Raising standard of cancer care
For now, Personalis is focused squarely on oncology—breast, lung, and colorectal cancer, along with therapy monitoring—and not other areas where liquid biopsies are blossoming, such as neurodegenerative disease. “The beauty of our test is that it is actually robust across all our tumor types,” Chen said. “We consistently get down to this one- to three-part-per-million detection limit…across lung cancer, breast cancer, cervical cancer, colorectal cancer, you name it. It’s a generalizable approach.”
Hall believes these cancers are where high-accuracy MRD testing can have the fastest and most profound impact. “There are always interesting problems to solve,” Hall said, “but we’re still early in building the evidence and the traction to impact clinical care. It takes a lot of time and a lot of evidence to change the way doctors practice. We’re going to stay focused on oncology right now, especially breast cancer, lung cancer, therapy monitoring, and colorectal cancer. That’s really where the patients are and the real opportunity of MRD testing really is.”
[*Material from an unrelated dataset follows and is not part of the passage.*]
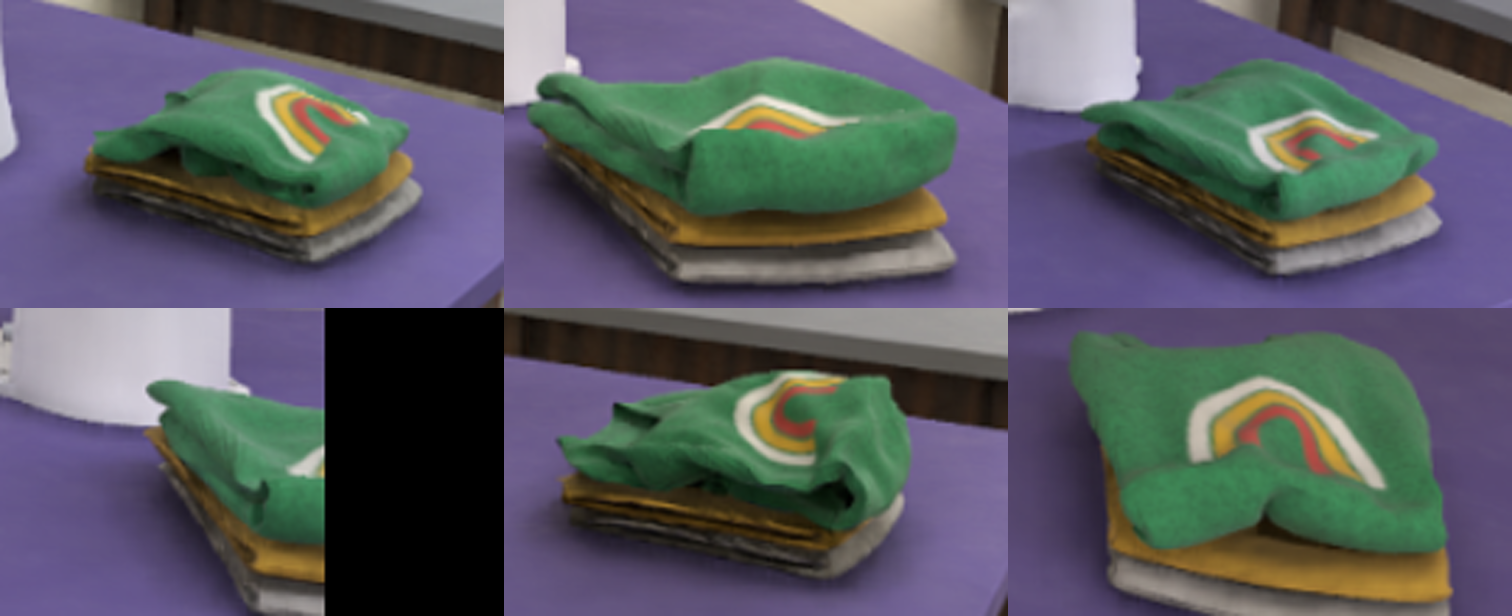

Hall added, “There are many challenges if you get a patient’s disease status wrong. We’re trying to use blood tests to figure out whether the patient is low- or high-risk or where they are in the journey. We believe that these ultra-sensitive blood tests represent a significant advancement, and we remain committed to leading this market and integrating them into the standard of care.
NeXT Personal is currently a laboratory-developed test (LDT), and Personalis expects ongoing interaction with the FDA, especially as utility studies expand. Regarding insurance, Medicare has recently begun reimbursing the test for breast cancer, and Chen hopes that “lung and other cancers are not too far behind.”
The promise, both for patients and doctors, is straightforward but profound: a better understanding of the patient’s condition months, if not years, before conventional imaging would indicate anything. For patients living under the weight of the question, “Is it all gone?” clarity is what hands back the reins of their lives.